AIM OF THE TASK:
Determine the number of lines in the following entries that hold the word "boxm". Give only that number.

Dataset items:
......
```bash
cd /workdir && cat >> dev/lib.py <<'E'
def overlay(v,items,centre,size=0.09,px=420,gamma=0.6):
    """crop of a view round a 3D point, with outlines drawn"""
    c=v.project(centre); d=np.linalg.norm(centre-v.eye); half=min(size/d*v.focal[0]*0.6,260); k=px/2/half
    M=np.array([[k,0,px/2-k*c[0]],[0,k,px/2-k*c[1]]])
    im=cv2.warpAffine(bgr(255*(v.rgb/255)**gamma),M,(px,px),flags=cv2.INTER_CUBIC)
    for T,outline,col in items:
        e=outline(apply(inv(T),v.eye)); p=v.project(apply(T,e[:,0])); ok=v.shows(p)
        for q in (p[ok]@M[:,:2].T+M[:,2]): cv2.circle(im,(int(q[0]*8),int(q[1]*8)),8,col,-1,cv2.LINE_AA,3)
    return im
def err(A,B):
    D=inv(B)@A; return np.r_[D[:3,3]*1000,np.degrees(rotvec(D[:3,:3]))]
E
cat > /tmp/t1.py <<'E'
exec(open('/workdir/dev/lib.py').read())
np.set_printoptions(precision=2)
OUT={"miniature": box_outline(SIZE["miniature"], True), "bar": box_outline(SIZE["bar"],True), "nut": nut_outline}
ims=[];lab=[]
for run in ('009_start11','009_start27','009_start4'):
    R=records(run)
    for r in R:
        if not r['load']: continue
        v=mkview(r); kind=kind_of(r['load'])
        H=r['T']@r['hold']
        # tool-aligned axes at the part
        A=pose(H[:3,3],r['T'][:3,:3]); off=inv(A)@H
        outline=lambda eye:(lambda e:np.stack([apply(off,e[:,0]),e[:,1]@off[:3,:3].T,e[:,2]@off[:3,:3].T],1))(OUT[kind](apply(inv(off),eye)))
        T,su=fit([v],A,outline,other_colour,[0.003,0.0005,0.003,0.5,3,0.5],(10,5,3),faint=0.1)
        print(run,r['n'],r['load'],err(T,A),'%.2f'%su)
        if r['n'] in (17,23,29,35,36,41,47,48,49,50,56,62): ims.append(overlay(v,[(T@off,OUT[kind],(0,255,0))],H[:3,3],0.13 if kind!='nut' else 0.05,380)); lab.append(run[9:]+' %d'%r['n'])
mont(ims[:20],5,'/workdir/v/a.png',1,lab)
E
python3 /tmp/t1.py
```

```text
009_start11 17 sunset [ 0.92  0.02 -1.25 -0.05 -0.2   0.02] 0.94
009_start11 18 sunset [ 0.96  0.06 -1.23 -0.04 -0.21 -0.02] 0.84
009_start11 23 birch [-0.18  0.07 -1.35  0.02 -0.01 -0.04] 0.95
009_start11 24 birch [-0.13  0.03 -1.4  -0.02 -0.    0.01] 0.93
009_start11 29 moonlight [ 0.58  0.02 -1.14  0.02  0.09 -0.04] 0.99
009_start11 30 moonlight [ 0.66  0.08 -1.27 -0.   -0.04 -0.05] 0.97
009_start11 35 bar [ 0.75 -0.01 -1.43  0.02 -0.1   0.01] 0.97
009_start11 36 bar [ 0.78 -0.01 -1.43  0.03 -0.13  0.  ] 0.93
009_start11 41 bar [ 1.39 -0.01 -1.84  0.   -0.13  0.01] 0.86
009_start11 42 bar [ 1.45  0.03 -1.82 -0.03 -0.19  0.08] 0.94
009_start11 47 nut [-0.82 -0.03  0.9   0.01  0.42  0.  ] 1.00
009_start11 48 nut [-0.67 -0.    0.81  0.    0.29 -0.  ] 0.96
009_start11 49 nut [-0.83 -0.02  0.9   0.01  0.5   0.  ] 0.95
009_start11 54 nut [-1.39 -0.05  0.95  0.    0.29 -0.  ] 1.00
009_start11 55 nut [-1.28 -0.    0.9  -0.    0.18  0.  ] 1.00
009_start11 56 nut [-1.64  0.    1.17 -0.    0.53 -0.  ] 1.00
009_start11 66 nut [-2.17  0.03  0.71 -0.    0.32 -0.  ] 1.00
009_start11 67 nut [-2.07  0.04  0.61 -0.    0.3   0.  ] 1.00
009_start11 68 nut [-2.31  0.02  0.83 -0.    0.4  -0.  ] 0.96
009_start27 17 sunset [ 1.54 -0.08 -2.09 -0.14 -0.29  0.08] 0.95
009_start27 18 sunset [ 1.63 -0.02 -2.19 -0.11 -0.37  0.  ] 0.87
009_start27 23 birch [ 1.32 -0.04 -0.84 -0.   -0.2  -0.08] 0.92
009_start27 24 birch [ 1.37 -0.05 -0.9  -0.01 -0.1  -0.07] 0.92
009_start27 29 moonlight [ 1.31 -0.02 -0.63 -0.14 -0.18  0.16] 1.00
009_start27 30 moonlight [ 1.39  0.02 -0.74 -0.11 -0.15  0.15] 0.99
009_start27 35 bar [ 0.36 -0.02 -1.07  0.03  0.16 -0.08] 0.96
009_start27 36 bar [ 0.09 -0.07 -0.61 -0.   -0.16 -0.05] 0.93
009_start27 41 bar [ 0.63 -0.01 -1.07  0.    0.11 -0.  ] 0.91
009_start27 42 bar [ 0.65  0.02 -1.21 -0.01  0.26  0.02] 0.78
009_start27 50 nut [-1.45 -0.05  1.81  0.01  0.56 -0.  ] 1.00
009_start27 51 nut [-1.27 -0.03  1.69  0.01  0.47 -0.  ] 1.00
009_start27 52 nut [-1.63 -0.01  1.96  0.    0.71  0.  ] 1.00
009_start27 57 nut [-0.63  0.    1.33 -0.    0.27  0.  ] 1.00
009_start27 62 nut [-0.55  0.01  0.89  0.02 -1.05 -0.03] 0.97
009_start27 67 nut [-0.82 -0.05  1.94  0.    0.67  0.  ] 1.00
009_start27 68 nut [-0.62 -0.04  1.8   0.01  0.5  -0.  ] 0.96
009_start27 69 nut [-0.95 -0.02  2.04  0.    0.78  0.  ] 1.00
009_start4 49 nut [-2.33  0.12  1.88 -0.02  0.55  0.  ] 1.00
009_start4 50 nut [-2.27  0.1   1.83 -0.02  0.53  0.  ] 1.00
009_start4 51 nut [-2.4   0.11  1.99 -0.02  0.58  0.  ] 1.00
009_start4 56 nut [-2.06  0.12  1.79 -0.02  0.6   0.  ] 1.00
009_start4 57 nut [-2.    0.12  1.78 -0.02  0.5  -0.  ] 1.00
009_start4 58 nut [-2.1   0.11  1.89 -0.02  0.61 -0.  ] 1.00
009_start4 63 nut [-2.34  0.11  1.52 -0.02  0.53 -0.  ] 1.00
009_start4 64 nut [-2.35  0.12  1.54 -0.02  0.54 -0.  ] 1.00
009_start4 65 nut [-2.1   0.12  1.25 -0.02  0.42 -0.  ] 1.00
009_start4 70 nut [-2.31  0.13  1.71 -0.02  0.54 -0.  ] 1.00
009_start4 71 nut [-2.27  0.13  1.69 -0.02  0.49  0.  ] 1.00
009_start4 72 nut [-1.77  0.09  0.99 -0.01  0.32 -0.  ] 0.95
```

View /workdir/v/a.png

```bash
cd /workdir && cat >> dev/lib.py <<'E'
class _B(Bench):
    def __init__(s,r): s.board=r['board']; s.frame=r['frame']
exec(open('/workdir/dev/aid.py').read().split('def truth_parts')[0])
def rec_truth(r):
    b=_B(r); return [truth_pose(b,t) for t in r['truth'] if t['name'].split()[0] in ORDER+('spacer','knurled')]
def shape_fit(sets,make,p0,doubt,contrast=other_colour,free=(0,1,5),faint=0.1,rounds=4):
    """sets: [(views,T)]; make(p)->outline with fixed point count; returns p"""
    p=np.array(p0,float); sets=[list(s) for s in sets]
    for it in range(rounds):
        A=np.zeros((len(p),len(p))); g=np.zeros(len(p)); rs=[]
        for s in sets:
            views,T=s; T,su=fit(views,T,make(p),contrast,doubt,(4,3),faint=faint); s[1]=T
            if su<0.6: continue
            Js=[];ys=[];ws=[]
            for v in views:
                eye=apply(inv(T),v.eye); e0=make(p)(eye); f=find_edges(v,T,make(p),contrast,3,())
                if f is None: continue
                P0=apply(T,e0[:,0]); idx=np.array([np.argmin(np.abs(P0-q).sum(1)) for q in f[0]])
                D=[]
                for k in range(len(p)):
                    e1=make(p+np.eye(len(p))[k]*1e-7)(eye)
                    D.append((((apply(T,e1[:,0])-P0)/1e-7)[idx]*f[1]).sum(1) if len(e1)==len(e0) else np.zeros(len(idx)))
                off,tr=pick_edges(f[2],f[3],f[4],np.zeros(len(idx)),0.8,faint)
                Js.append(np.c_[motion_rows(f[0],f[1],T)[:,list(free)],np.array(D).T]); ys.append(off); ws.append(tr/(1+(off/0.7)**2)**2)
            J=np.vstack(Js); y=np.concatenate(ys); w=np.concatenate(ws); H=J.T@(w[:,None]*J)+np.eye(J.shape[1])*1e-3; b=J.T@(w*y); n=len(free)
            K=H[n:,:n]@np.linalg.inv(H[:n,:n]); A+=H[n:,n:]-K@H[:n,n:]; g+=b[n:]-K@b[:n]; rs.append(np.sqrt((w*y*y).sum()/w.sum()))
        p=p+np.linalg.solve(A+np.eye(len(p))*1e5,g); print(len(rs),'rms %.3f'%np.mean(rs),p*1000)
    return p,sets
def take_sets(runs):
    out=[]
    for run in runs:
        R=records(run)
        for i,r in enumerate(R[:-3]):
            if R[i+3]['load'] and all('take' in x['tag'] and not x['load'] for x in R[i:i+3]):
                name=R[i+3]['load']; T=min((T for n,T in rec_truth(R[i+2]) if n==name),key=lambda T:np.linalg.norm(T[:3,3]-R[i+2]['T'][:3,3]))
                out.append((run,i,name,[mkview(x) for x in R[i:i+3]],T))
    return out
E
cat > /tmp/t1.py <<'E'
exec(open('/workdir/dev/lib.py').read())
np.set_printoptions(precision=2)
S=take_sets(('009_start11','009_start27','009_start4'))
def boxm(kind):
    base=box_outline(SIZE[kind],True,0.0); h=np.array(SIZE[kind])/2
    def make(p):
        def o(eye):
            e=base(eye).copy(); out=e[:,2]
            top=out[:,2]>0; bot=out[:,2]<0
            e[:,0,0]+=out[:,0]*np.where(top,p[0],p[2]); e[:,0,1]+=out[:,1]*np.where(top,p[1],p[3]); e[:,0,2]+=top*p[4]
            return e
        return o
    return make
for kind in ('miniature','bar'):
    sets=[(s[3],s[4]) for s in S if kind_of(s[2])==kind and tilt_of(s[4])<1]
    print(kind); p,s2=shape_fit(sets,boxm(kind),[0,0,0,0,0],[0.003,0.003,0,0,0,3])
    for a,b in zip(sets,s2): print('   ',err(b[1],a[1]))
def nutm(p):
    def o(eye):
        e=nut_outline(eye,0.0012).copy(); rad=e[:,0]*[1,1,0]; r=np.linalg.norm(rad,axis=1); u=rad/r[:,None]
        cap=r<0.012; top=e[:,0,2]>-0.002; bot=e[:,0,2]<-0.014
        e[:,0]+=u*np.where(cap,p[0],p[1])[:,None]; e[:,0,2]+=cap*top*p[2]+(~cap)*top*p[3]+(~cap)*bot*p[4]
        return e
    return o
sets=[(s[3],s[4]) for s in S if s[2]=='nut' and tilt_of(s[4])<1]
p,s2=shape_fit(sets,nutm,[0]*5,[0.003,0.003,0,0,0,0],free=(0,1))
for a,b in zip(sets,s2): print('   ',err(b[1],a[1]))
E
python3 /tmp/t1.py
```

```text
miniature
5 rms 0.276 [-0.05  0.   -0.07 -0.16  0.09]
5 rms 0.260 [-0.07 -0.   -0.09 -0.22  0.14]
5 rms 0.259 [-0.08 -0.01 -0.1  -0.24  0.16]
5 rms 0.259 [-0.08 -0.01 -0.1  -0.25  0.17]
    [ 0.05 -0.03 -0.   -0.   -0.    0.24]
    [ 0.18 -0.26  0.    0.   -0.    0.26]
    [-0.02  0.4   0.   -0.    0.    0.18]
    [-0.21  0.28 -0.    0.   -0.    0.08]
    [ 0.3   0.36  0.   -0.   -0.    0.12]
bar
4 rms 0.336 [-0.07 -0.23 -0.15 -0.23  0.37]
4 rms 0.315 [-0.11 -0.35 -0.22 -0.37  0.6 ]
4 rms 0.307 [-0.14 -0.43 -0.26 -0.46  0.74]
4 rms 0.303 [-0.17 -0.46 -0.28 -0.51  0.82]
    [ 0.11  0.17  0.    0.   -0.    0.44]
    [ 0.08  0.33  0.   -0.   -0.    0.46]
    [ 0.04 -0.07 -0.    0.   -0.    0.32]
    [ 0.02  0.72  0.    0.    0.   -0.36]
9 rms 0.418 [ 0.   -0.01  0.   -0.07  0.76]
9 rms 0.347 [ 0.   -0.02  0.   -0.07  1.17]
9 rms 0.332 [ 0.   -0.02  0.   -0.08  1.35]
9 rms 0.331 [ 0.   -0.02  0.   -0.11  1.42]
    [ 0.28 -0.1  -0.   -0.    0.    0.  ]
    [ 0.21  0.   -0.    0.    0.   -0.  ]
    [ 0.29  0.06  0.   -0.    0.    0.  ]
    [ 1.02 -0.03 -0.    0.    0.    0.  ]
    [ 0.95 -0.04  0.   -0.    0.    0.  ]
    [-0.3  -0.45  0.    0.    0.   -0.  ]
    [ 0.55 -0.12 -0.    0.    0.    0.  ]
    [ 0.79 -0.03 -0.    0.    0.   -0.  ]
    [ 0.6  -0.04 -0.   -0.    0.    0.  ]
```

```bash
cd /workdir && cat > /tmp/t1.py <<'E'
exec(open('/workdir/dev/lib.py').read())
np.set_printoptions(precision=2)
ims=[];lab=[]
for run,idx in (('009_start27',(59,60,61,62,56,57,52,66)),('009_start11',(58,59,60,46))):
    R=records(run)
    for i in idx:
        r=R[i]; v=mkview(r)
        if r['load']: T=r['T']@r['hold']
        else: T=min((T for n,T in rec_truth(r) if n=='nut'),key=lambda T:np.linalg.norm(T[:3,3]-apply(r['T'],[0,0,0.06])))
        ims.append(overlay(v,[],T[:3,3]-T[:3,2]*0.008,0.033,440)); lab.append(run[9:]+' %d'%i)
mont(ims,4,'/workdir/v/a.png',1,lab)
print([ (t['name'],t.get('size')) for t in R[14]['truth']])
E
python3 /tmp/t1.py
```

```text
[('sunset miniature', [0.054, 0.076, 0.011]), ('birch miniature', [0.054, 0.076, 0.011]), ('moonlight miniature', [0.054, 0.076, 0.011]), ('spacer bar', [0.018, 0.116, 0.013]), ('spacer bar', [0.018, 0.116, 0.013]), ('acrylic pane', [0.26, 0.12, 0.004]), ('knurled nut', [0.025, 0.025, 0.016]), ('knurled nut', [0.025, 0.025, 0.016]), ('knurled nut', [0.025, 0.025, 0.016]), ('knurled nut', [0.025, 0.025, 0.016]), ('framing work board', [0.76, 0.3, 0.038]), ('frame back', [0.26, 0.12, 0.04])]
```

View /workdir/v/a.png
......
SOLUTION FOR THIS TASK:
2